48 Abell Street (John Abell Factory)
Toronto, Ontario
The fight to save 48 Abell Street, a large 19th-century agricultural implements and farm machinery factory on Toronto’s Queen Street West, began as a community initiative to protect the character of a neighbourhood, but has grown into a controversy drawing into question the effectiveness of Toronto’s city planning process. The result has brought Toronto City Council and the provincial planning appeals body, the Ontario Municipal Board (OMB), into open conflict. The fate of the factory and the area looks bleak.
One of the few industrial buildings left in the area, 48 Abell has been a live/work space for about 80 artists for over two decades.
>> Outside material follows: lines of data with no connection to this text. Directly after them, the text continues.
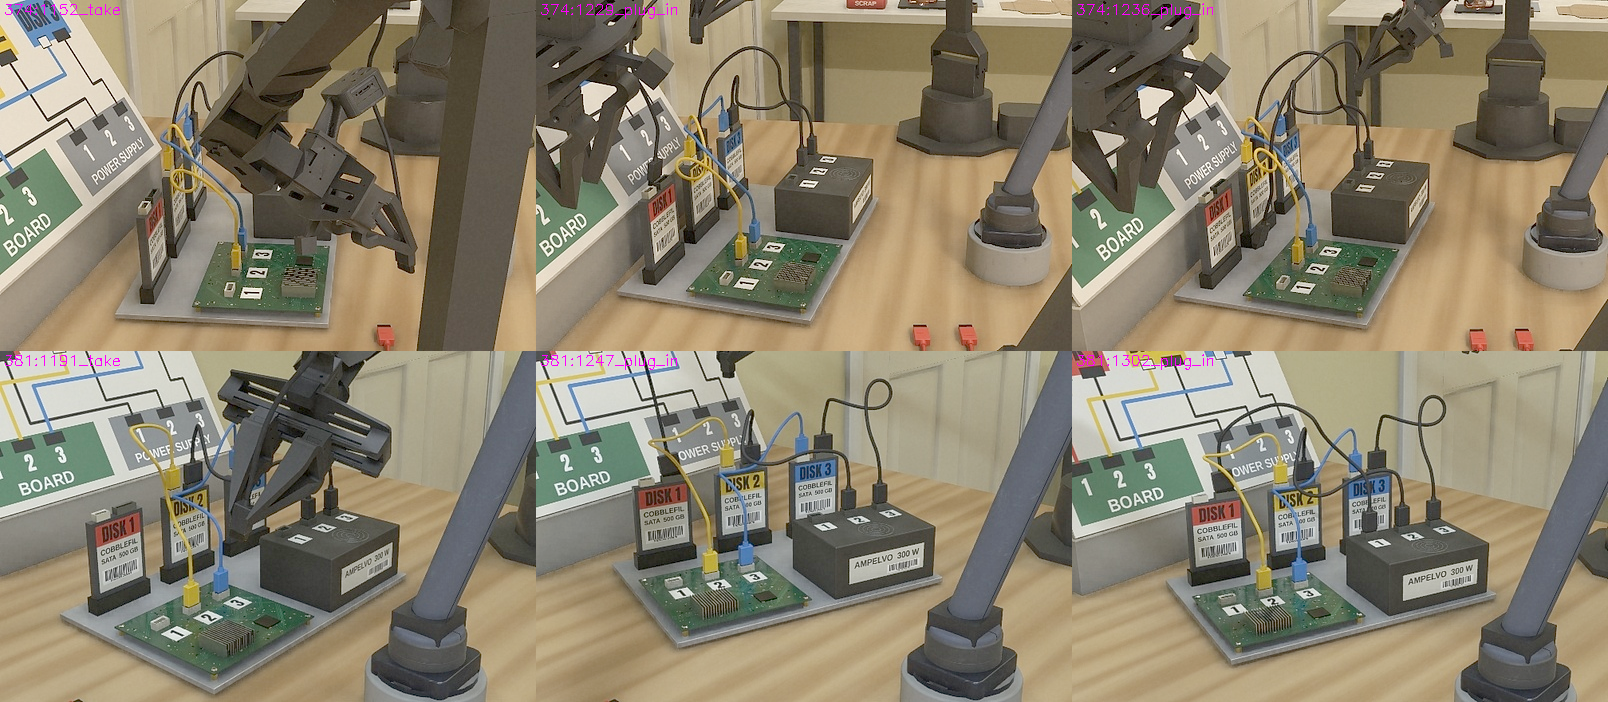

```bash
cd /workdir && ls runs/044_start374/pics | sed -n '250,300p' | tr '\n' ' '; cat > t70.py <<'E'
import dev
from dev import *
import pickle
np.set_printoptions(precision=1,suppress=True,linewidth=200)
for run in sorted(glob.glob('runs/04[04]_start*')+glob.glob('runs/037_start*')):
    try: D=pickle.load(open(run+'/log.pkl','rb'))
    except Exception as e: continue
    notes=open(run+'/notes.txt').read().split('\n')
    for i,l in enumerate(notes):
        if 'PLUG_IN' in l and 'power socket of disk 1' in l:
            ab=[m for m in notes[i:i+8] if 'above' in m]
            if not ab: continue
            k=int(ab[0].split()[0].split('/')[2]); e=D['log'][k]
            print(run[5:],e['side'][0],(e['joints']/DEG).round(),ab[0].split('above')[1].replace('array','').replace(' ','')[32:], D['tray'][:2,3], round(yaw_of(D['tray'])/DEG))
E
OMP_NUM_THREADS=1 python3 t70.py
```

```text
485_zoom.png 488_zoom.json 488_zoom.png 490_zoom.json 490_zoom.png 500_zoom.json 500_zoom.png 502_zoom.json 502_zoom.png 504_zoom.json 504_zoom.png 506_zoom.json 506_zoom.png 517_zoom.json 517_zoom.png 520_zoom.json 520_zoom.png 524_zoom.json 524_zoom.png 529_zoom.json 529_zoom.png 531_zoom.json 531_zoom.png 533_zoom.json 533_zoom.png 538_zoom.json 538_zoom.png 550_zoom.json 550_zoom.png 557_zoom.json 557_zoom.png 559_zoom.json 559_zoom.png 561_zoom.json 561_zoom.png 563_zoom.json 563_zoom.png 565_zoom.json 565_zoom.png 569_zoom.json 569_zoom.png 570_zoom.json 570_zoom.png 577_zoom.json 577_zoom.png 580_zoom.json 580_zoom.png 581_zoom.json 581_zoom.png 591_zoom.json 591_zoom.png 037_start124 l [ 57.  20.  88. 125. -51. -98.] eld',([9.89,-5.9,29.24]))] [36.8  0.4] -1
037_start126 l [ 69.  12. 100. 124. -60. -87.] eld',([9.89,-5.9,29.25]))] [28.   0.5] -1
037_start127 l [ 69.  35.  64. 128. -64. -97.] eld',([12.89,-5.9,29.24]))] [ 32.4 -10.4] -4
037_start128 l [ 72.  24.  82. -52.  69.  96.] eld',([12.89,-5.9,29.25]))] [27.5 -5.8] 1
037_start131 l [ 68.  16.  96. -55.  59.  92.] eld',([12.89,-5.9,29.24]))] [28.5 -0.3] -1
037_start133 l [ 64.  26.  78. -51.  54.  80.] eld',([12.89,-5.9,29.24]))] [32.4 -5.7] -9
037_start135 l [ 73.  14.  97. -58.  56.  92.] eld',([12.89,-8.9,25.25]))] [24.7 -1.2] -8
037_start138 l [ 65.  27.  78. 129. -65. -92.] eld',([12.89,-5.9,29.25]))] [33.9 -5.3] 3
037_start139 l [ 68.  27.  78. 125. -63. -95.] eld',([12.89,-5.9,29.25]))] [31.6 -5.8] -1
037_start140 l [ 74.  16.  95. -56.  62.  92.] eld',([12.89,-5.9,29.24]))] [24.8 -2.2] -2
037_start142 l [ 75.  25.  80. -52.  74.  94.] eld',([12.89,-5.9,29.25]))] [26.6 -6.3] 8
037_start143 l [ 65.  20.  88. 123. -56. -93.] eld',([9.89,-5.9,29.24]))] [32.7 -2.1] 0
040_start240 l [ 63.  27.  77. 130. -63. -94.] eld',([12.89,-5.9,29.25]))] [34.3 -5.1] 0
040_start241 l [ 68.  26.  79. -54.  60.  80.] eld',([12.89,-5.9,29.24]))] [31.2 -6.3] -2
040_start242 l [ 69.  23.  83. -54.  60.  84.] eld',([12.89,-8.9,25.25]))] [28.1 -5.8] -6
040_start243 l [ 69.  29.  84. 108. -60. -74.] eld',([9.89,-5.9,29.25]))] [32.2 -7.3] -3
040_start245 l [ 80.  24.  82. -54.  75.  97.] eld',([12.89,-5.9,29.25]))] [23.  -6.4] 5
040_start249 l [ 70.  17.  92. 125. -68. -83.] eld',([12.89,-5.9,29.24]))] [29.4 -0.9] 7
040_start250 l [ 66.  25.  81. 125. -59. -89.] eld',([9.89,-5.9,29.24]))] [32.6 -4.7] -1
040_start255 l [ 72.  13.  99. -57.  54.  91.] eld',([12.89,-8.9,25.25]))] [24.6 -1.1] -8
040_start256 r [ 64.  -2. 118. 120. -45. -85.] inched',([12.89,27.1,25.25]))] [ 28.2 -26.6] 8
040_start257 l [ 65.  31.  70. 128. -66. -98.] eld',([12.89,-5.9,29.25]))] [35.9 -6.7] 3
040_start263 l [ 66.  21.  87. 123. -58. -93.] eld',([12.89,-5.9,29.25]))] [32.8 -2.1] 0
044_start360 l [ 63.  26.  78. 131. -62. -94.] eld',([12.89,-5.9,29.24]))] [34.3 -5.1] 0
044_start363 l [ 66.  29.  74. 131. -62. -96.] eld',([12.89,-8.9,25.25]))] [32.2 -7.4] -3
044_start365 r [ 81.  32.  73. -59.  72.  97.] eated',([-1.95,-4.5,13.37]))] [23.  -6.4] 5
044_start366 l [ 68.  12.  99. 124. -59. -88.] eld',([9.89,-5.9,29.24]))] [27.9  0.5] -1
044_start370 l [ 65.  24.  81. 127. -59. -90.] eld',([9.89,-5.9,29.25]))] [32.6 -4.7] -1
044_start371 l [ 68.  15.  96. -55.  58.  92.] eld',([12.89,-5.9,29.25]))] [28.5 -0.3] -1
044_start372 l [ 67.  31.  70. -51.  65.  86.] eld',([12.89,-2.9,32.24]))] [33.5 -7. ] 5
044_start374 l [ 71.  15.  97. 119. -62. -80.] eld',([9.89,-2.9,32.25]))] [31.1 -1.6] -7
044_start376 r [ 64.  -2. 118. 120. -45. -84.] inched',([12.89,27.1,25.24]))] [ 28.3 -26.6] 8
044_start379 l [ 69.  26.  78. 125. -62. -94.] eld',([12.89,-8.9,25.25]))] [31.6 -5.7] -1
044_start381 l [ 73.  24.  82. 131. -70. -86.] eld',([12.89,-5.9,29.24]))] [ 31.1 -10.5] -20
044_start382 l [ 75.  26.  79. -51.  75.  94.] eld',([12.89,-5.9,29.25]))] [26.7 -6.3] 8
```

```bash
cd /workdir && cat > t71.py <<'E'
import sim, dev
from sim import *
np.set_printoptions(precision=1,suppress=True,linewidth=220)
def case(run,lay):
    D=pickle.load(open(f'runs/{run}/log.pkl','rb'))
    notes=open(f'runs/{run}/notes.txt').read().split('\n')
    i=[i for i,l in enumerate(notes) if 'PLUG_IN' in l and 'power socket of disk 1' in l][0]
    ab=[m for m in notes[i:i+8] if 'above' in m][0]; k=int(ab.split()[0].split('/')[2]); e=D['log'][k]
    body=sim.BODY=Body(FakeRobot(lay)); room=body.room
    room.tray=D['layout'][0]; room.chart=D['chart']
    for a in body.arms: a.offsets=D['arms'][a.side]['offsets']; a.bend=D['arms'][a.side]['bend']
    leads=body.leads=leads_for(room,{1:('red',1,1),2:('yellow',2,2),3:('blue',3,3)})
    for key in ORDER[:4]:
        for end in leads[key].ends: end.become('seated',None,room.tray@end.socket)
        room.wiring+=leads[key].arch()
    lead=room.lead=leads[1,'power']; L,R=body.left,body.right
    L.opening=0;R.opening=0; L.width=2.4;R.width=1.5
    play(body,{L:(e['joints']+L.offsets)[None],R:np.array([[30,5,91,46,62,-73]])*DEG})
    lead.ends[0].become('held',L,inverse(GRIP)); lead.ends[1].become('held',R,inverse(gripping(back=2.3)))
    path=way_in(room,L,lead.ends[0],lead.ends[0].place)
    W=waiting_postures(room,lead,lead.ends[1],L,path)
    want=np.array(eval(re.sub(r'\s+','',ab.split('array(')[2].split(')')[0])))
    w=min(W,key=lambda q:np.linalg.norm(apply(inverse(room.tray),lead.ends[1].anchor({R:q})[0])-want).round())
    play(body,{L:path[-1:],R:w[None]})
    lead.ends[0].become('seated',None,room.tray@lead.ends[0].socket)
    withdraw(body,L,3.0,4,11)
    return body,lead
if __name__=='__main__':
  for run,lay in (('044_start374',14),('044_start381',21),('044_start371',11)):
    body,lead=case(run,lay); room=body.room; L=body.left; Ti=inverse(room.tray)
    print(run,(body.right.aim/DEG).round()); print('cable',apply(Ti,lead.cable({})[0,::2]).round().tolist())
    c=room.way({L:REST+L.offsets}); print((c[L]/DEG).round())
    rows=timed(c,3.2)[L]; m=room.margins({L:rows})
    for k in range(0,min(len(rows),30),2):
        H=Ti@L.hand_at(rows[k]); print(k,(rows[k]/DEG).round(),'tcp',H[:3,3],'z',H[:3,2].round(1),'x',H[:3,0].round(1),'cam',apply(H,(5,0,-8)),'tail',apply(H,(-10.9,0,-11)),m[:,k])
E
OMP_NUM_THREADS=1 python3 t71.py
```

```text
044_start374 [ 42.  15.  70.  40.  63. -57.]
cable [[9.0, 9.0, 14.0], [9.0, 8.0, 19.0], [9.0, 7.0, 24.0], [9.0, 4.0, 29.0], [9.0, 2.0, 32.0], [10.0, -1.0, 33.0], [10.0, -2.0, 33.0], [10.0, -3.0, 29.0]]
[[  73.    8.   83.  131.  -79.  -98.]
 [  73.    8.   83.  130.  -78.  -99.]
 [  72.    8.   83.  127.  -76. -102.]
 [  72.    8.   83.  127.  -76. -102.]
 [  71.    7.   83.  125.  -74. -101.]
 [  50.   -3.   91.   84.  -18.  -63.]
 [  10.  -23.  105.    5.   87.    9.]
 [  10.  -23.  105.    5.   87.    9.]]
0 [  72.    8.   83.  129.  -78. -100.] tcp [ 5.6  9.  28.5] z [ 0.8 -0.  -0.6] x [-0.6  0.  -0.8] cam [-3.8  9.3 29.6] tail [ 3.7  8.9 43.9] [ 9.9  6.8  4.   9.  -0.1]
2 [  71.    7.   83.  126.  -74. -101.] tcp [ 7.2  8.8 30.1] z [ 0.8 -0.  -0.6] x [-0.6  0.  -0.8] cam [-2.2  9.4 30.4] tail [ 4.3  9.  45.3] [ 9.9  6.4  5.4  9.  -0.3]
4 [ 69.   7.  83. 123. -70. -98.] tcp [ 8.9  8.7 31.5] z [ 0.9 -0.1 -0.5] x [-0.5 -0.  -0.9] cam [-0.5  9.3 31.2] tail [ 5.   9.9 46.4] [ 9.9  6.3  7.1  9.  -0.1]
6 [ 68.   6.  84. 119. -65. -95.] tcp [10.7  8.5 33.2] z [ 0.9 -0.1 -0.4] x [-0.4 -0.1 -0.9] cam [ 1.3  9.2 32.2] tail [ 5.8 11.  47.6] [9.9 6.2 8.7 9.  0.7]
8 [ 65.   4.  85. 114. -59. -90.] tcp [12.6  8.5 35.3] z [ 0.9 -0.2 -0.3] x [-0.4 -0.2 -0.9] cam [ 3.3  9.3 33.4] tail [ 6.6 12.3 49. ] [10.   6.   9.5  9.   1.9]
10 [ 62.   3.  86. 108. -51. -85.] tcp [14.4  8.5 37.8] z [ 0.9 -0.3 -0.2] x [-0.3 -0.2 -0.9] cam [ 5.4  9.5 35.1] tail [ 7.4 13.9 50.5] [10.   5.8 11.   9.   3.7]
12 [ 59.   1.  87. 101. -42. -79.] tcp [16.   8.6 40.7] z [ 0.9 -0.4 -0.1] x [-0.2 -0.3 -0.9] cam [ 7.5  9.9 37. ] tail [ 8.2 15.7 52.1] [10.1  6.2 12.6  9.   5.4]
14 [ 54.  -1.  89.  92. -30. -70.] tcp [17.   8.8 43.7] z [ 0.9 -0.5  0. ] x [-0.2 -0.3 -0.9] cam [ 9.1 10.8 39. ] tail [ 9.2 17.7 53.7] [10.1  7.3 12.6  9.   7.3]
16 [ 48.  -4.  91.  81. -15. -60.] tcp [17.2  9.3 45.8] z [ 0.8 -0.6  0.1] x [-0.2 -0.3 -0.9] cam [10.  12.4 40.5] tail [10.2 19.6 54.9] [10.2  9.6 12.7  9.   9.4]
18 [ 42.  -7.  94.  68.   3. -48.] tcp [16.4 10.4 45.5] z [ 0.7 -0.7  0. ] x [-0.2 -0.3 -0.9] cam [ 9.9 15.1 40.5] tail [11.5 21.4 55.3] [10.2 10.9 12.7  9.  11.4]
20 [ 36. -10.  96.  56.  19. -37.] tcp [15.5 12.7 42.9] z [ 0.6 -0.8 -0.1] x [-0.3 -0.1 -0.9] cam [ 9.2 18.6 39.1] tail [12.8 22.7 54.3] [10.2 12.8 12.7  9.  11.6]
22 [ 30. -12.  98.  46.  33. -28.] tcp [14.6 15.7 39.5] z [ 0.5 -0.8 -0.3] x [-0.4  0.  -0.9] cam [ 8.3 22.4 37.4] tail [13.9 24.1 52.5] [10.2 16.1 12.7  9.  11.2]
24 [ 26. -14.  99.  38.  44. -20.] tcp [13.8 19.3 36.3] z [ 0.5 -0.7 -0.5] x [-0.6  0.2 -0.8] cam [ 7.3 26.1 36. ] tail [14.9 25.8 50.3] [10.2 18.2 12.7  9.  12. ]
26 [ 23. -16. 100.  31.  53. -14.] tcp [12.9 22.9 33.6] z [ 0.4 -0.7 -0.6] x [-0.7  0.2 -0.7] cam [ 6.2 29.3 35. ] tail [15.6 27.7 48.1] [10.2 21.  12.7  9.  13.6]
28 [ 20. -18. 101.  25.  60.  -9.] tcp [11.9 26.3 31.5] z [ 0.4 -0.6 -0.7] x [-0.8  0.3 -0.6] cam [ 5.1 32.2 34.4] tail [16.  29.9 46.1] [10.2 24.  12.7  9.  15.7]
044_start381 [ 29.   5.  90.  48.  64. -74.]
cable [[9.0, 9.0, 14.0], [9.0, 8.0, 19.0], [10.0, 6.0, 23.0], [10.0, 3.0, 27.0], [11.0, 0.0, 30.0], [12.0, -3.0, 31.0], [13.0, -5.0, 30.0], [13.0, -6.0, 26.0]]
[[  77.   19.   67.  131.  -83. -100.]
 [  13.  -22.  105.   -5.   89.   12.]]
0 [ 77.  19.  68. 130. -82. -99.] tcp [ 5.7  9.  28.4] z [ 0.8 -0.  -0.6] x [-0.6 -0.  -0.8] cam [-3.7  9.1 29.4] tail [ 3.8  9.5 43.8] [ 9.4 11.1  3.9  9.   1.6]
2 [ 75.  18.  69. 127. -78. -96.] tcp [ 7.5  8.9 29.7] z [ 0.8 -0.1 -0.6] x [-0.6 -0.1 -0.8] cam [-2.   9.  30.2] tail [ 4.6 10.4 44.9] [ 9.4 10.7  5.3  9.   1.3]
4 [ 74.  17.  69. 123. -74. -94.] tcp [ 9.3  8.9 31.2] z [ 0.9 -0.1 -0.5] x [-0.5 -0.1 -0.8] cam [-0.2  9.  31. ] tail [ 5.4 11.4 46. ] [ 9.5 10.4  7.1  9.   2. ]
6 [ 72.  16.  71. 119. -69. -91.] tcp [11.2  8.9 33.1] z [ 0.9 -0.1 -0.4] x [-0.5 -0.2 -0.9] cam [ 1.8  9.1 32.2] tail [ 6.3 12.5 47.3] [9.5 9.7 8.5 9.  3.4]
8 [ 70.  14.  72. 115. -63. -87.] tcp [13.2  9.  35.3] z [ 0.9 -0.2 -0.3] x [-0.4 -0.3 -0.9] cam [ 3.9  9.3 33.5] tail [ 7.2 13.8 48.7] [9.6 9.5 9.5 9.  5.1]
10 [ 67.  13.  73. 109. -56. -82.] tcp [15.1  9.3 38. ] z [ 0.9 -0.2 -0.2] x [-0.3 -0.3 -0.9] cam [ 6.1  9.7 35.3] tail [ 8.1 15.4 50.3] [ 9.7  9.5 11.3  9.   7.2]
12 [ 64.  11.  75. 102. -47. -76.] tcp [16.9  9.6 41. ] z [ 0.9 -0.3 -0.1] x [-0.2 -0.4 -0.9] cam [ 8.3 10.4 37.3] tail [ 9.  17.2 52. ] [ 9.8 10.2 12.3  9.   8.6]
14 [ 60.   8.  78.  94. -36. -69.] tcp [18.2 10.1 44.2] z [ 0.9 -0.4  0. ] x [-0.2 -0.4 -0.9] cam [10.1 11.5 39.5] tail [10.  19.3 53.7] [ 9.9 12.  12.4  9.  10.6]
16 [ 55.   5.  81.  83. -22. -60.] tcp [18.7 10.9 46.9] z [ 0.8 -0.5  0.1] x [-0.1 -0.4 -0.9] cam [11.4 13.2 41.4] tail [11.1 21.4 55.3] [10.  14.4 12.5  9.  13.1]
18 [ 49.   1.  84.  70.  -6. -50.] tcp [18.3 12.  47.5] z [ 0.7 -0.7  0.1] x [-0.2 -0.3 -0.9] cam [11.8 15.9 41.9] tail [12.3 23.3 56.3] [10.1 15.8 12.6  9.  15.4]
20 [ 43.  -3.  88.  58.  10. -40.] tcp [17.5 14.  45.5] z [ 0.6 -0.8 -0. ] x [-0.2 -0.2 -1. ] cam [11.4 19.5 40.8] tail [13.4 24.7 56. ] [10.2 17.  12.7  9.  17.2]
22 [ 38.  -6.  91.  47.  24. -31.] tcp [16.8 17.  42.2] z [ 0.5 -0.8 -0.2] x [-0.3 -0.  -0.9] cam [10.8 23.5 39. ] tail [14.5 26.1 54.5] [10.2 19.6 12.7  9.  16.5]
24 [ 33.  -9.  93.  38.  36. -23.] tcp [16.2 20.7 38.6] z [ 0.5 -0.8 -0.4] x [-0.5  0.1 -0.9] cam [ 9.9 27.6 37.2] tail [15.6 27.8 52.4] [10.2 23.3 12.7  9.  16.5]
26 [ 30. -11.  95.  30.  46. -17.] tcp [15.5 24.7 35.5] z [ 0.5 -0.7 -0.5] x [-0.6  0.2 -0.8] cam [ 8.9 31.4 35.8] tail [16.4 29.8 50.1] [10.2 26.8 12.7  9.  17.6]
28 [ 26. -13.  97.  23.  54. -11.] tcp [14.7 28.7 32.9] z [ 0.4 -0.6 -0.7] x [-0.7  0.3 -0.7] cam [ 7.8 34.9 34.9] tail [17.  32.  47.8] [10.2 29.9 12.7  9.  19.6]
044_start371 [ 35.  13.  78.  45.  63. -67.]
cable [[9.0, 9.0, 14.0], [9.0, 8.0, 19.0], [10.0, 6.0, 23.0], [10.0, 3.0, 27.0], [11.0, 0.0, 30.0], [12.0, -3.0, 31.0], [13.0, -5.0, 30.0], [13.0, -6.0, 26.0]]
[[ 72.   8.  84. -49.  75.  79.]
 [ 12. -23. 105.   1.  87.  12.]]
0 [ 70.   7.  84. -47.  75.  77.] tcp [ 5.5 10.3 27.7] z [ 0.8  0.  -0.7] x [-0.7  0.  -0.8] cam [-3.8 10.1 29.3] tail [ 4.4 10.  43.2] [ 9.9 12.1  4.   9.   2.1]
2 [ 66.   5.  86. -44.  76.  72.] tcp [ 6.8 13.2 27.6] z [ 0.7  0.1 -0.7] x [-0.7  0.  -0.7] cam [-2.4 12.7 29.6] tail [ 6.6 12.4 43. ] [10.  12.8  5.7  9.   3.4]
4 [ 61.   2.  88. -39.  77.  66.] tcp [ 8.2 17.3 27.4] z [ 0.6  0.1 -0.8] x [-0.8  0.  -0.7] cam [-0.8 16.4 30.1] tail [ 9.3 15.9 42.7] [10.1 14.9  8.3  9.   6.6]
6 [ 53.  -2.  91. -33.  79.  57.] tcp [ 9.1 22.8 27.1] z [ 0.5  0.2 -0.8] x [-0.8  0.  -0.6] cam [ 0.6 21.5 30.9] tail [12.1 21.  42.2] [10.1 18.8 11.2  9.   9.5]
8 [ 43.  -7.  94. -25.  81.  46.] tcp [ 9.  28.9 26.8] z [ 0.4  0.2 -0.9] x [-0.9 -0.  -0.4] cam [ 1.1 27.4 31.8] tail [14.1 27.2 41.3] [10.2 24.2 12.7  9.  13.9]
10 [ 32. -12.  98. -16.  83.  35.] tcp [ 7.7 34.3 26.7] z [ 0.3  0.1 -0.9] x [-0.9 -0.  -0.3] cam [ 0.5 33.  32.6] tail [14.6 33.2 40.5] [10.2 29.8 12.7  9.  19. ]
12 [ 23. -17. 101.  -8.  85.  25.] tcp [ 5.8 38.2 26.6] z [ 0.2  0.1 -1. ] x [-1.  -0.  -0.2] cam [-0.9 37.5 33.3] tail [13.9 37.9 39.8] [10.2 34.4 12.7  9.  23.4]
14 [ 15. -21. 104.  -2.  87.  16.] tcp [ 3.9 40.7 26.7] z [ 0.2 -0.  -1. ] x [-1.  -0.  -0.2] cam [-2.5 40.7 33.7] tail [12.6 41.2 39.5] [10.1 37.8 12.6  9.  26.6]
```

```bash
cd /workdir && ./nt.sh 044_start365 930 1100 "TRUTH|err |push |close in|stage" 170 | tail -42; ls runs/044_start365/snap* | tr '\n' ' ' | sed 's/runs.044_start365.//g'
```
The factory, along with other heritage buildings like the Drake and Gladstone Hotels, has been instrumental in redefining and revitalizing the area, giving it great potential as a heritage district.
In 2005, landowners of several adjacent lots in the area submitted proposals to tear down 48 Abell and adjacent buildings and fill the space with high-rise and low-rise condos that would be grossly out of scale with the area. To do so, the owners asked city council to amend the Official Plan and zoning by-law to allow for double the density and four times the height then permitted. The advocacy group Active 18 mobilized, and an area planning process and design charettes ensued.
All this came to nothing when in January 2007 the OMB ruled in favour of the developers. In February, Toronto Mayor David Miller and the majority of municipal councillors voted to launch a court challenge of the OMB decision to protect Toronto’s creative sector and reverse a precedent for other warehouse areas. The former factory has come to symbolize how the development and appeals processes are stacked against communities that wish to shape their own futures.
UPDATE: The site was demolished in 2011 to make way for a condominium tower.